Walt Disney Company (NYSE:DIS) will release earnings results for the third quarter before the opening bell on Wednesday, Aug. 6.
Analysts expect the Burbank, California-based company to report quarterly earnings at $1.44 per share, versus $1.39 per share in the year-ago period. Disney projects to report quarterly revenue at $23.76 billion, compared to $23.16 billion a year earlier, according to data from Benzinga Pro.
With the recent buzz around Disney, some investors may also be eyeing potential gains from the company's dividends. Currently, Disney offers an annual dividend yield of 0.84%. That’s a semi-annual dividend amount of 50 cents per share ($1.00 a year).
To figure out how to earn $500 monthly from Disney, we start with the yearly target of $6,000 ($500 x 12 months).
Next, we take this amount and divide it by Disney's $1.00 dividend: $6,000 / $1.00 = 6,000 shares.
So, an investor would need to own approximately $716,100 worth of Disney, or 6,000 shares to generate a monthly dividend income of $500.
Assuming a more conservative goal of $100 monthly ($1,200 annually), we do the same calculation: $1,200 / $1.00 = 1,200 shares, or $143,220 to generate a monthly dividend income of $100.
Note that dividend yield can change on a rolling basis, as the dividend payment and the stock price both fluctuate over time.
The dividend yield is calculated by dividing the annual dividend payment by the current stock price. As the stock price changes, the dividend yield will also change.
For example, if a stock pays an annual dividend of $2 and its current price is $50, its dividend yield would be 4%. However, if the stock price increases to $60, the dividend yield would decrease to 3.33% ($2/$60).
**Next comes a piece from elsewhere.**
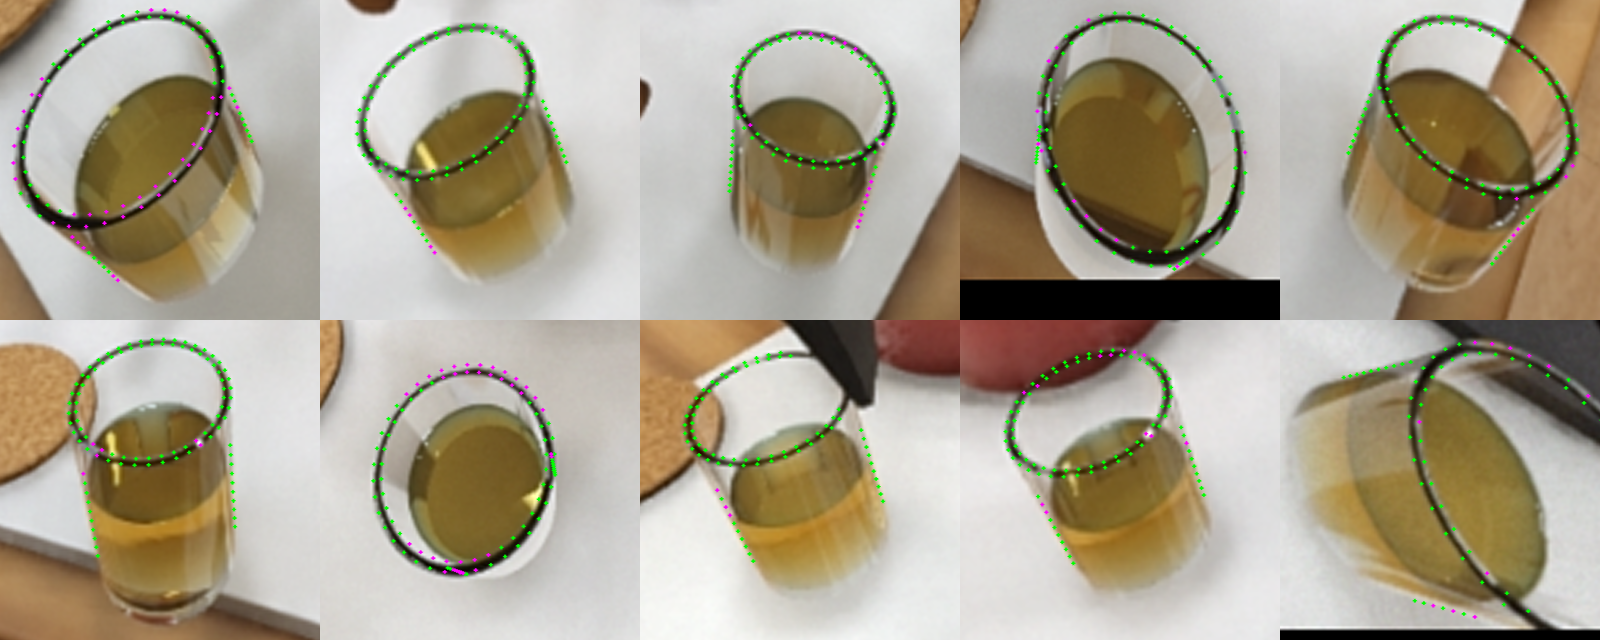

Conversely, if the stock price decreases to $40, the dividend yield would increase to 5% ($2/$40).
Further, the dividend payment itself can also change over time, which can also impact the dividend yield. If a company increases its dividend payment, the dividend yield will increase even if the stock price remains the same. Similarly, if a company decreases its dividend payment, the dividend yield will decrease.
DIS Price Action: Shares of Disney gained by 2.4% to close at $119.35 on Monday.
Analyst Take: On Monday, Morgan Stanley analyst Benjamin Swinburne maintained a Disney rating of Overweight. He also raised the price target from $120 to $140. Evercore ISI Group analyst Vijay Jayant maintained the stock with an Outperform rating. He raised the price target from $134 to $140.